月刊JTMレポート : 2007年11月号
執筆 : 竹村千鶴子(客員研究員)
インターネットによる旅館・ホテル予約の分野では、これまでネット専業の「楽天トラベル」がJTBを大きく引き離し独走してきたが、近年、同じネット専業の「じゃらん」が楽天を猛追し、いまや「楽天」「じゃらん」は同分野の2大勢力となりつつある。
両サイトの取扱高の推移を見てみると、2003年度(03年4~04年3月)に「楽天」が957億円、「じゃらん」が273億円だったのが、2006年度(06年4月~07年3月)には「楽天」の1631億円に対し、「じゃらん」が1105億円にまで迫っている。05年度以降、「楽天」の取扱高には海外旅行も含まれるため、これを除けばその差はさらに縮まる。

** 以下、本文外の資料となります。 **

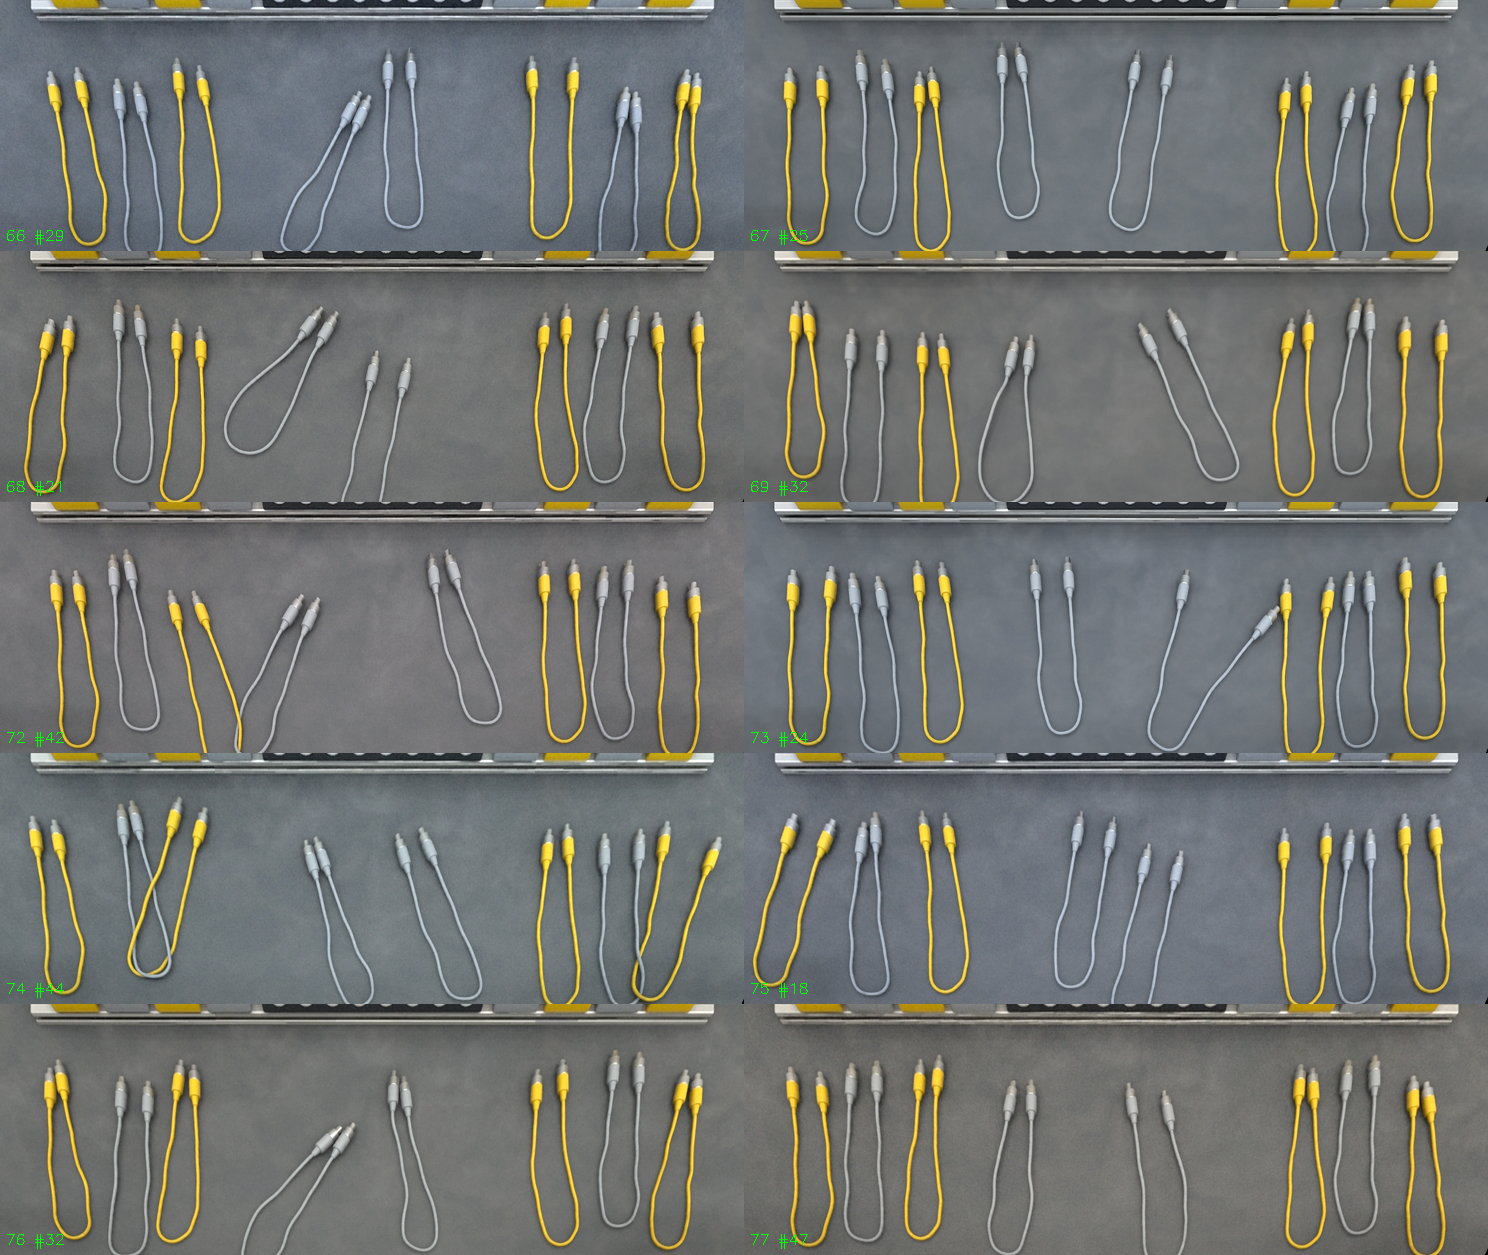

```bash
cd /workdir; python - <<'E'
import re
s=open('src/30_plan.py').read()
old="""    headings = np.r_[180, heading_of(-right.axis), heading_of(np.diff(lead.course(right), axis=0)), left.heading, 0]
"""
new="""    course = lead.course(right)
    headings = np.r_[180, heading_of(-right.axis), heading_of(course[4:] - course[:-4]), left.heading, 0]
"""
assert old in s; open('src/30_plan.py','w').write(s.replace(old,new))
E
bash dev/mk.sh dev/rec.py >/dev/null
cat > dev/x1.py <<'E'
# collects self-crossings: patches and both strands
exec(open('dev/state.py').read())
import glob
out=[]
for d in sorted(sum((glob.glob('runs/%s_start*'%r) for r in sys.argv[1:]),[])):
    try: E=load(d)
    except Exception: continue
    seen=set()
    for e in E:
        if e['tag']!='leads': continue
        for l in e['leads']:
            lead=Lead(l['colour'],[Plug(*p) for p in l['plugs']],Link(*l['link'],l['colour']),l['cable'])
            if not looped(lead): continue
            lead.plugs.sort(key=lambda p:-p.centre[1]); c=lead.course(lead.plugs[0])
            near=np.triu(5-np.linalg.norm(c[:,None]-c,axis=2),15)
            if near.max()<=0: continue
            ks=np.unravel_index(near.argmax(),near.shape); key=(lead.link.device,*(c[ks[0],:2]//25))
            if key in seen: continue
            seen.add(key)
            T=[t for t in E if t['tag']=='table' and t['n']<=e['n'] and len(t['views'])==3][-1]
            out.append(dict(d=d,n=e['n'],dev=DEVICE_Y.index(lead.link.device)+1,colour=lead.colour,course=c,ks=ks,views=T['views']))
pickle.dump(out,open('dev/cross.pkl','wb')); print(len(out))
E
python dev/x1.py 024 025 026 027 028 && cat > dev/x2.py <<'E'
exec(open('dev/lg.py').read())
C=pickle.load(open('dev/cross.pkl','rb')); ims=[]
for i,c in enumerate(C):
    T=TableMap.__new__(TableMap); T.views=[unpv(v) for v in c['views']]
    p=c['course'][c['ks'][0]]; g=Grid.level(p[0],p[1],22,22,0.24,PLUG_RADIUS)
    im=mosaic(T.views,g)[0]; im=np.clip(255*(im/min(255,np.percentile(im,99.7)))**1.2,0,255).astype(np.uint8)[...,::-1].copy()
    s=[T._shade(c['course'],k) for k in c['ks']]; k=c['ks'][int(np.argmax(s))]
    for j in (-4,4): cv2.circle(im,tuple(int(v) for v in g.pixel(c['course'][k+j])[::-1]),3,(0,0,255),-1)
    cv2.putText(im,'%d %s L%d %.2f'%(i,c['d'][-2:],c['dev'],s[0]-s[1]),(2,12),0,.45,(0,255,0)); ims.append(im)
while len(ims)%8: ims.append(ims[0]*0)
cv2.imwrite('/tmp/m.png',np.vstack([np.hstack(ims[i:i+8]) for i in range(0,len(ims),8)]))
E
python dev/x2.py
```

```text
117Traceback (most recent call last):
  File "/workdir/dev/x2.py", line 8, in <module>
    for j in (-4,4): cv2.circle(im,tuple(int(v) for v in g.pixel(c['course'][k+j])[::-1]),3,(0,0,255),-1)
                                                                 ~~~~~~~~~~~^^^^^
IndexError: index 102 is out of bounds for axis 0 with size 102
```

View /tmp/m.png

「楽天」は、その前身である「旅の窓口」が96年に“場貸し”と呼ばれる新しいビジネスモデルでネット予約事業を開始。売れ残った客室を間際で売りさばきたいという宿泊施設や、旅行会社との契約がない小規模宿泊施設のニーズを汲み取り急成長を遂げたことから、同様のモデルでさまざまな予約サイトが誕生したが、先行する「楽天」との差を縮めることはできなかった。一方、「じゃらん」は旅行情報誌『じゃらん』のネット版という位置づけで、同誌に広告を出している民宿・ペンションを中心とした品揃えで2000年にネット予約事業をスタート。ビジネスホテルに強い「楽天」に対抗するのではなく、『じゃらん』の購読者層=レジャー目的の若年層を最初に取り込んだことが、数ある予約サイトの中から頭ひとつ抜け出すきかっけとなったようだ。その後、「じゃらん」は旅館・ビジネスホテルを、逆に「楽天」は旅館・民宿・ペンションの登録誘致に力を入れ、互いに登録施設数を増やしてきたが、そろそろ頭打ちの傾向を見せ始めている。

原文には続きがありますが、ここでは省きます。